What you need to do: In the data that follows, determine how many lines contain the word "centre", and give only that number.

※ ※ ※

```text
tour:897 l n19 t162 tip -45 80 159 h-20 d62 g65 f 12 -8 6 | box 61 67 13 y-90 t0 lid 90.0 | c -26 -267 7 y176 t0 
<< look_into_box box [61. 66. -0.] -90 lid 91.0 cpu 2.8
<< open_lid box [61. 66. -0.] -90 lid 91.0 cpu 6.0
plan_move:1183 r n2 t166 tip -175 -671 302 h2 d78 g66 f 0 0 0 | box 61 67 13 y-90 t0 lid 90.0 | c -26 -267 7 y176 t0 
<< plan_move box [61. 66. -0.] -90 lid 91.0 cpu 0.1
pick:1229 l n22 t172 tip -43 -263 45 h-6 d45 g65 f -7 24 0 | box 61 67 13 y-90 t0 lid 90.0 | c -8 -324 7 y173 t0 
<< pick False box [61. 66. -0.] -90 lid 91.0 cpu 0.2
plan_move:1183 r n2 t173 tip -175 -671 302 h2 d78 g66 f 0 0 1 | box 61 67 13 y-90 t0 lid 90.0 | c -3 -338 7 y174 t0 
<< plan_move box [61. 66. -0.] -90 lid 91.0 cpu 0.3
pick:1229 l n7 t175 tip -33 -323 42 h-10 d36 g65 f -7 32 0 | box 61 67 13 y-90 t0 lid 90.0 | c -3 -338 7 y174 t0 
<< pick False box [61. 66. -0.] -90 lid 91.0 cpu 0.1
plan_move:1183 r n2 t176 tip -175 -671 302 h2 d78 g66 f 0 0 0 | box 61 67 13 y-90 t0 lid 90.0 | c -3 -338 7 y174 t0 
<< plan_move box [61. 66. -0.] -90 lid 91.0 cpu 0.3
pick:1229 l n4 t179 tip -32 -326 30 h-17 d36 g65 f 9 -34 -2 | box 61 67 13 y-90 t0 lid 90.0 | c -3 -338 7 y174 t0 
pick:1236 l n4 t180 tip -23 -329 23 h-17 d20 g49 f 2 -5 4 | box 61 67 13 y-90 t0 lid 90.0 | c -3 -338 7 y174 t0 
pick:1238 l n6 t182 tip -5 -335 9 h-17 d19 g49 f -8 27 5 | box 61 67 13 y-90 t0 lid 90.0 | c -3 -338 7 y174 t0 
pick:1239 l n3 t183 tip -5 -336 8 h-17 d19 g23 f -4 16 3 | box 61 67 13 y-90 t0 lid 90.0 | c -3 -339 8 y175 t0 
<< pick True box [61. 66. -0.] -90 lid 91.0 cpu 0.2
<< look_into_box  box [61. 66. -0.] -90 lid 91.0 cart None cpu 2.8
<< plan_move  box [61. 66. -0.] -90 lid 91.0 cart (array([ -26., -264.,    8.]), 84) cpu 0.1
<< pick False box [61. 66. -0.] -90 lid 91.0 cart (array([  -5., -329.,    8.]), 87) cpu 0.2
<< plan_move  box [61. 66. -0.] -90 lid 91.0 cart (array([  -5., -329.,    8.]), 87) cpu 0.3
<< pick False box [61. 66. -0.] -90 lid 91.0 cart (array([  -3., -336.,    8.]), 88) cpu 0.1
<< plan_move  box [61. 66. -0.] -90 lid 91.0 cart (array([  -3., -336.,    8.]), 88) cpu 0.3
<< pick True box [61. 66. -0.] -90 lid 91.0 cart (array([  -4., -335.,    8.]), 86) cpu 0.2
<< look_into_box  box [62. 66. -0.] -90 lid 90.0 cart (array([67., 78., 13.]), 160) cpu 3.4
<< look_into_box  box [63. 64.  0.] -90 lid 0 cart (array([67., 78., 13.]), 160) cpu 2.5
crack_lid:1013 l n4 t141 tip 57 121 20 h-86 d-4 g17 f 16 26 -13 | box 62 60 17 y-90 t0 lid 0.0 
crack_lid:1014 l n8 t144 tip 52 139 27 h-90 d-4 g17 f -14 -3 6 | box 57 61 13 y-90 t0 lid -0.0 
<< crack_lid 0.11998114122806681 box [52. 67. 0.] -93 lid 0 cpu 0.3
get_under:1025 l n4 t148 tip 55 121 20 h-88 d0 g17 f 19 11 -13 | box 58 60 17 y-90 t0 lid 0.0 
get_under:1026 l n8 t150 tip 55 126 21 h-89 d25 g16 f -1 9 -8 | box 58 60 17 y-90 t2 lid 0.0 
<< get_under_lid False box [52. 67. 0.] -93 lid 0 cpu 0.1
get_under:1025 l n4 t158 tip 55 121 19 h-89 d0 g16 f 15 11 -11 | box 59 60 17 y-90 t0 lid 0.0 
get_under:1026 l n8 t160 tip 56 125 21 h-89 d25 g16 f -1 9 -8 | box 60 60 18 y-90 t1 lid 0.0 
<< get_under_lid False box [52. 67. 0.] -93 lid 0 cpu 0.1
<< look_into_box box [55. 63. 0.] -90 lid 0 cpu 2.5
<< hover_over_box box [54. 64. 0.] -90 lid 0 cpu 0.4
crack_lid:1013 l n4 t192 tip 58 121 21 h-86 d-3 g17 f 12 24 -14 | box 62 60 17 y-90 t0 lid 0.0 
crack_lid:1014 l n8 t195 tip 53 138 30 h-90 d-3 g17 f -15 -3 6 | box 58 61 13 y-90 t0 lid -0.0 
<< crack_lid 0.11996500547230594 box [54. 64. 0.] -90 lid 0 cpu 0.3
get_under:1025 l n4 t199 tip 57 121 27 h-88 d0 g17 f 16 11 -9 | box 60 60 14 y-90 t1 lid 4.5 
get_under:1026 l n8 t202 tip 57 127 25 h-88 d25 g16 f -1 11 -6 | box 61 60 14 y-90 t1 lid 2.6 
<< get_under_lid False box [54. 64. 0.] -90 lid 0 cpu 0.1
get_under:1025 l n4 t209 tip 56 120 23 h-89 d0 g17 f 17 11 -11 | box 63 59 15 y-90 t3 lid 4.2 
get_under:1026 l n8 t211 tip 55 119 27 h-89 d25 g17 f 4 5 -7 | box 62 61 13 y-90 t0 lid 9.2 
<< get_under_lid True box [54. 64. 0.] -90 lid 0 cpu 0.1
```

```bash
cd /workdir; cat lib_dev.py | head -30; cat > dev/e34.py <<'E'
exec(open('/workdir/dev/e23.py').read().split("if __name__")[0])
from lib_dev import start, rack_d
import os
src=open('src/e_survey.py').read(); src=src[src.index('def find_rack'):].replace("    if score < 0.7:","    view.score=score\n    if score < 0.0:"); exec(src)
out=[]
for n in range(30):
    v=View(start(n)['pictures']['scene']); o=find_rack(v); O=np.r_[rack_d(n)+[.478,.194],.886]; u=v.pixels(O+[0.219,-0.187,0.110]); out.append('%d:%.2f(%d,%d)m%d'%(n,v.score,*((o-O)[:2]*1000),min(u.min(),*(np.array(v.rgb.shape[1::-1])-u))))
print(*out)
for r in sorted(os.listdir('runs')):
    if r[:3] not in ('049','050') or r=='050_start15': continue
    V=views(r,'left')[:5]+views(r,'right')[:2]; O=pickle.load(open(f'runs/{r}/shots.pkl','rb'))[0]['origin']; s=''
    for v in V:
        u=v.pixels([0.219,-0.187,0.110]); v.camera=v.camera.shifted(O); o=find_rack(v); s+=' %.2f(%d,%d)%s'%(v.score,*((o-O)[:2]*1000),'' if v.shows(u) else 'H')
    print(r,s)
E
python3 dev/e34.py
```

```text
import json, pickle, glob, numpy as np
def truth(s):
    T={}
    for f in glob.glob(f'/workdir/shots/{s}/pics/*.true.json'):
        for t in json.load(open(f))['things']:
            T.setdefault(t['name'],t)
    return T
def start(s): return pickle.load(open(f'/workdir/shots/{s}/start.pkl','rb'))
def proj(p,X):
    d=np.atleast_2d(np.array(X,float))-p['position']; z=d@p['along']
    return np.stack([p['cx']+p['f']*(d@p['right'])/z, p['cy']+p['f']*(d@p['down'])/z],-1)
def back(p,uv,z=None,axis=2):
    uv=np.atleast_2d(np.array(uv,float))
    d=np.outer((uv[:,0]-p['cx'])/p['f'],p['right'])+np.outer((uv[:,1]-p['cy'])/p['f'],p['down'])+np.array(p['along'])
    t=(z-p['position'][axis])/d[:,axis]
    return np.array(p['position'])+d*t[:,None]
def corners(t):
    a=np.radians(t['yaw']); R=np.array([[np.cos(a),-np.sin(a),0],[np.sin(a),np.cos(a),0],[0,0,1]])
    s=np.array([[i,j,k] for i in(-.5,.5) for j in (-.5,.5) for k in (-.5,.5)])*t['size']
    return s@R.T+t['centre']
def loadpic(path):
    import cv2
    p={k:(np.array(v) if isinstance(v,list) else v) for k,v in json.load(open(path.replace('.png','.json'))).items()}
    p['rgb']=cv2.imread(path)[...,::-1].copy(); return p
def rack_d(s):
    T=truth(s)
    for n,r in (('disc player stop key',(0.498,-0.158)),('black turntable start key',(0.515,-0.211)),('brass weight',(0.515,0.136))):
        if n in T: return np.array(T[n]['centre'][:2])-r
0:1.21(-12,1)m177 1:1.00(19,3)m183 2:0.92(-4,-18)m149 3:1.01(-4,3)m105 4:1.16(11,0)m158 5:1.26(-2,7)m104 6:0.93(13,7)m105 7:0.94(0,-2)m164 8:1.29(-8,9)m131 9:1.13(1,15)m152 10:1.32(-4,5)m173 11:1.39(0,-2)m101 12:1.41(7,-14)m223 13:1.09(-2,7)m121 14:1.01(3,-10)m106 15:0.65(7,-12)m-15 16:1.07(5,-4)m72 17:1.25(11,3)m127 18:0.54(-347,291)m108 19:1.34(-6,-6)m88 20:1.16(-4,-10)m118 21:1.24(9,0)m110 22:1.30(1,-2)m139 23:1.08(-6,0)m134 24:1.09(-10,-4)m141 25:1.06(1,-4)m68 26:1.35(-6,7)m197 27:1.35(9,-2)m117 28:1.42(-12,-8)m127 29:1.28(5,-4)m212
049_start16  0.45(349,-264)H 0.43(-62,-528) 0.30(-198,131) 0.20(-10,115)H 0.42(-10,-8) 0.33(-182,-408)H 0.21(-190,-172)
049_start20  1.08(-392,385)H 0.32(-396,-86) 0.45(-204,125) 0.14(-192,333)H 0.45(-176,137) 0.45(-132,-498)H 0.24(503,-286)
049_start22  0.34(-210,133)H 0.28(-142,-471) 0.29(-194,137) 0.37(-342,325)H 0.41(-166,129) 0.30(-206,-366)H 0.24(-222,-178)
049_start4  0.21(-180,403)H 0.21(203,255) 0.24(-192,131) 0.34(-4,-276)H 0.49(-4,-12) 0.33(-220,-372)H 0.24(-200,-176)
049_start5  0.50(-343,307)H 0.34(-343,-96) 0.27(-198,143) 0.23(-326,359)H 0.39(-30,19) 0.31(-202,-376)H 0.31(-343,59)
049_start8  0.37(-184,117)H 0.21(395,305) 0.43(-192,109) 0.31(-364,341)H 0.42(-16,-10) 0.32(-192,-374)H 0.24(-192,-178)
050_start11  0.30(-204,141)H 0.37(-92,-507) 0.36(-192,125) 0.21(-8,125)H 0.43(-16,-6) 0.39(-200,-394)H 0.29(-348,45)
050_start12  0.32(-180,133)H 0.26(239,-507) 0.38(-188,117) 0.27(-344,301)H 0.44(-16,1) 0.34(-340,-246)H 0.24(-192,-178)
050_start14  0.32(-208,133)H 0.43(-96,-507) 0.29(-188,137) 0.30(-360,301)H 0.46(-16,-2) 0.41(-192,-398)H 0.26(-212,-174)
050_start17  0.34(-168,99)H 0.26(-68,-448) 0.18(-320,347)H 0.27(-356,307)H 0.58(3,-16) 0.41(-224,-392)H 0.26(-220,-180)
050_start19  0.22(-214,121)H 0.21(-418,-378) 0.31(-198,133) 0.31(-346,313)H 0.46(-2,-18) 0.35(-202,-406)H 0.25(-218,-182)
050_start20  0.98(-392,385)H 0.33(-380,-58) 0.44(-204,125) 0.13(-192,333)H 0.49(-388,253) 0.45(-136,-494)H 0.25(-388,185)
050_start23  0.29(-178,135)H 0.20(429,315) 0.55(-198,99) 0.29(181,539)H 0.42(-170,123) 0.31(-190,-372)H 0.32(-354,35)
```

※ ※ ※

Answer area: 2